If they are at that level, then they likely have bigger performance issues to care about. The algorithm matters more than these details.

Yes, that’s the advice. In fact, I would say that this bug shows up sufficiently rare enough that most people don’t even need to know about it existence. The only way I know how to easily trigger it is by using multithreading with eachindex over non-Array AbstractArray types…
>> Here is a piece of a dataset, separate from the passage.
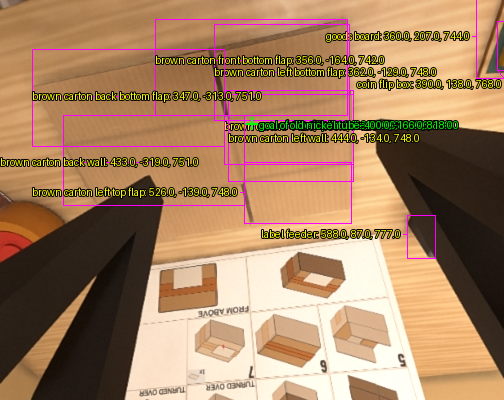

Perhaps part of this is stemming from your advice to blindly copy global-scope code into function bodies. Yes, that is how you’ll get the best repeated performance, and avoiding global scope is often very good advice — especially when optimizing. If, however, you’re only doing it once and there aren’t any loops, then I’d guess it’ll be a wash or not worth the extra effort. It may even be a little slower. For example, my_function takes 10 seconds to define and run the first time, whereas just doing it at global scope is 12 seconds. Subsequent runs are 5ms for the function and 50ms in global scope. Working at the global scope is totally fine for things like my_function where you’re just calling out to other functions like plotting and such.

The best advice you can give is to compose functions into orthogonal and independent pieces that don’t rely upon global state. That has the side-effect of simplifying the function bodies, making boxes for any closures even less likely.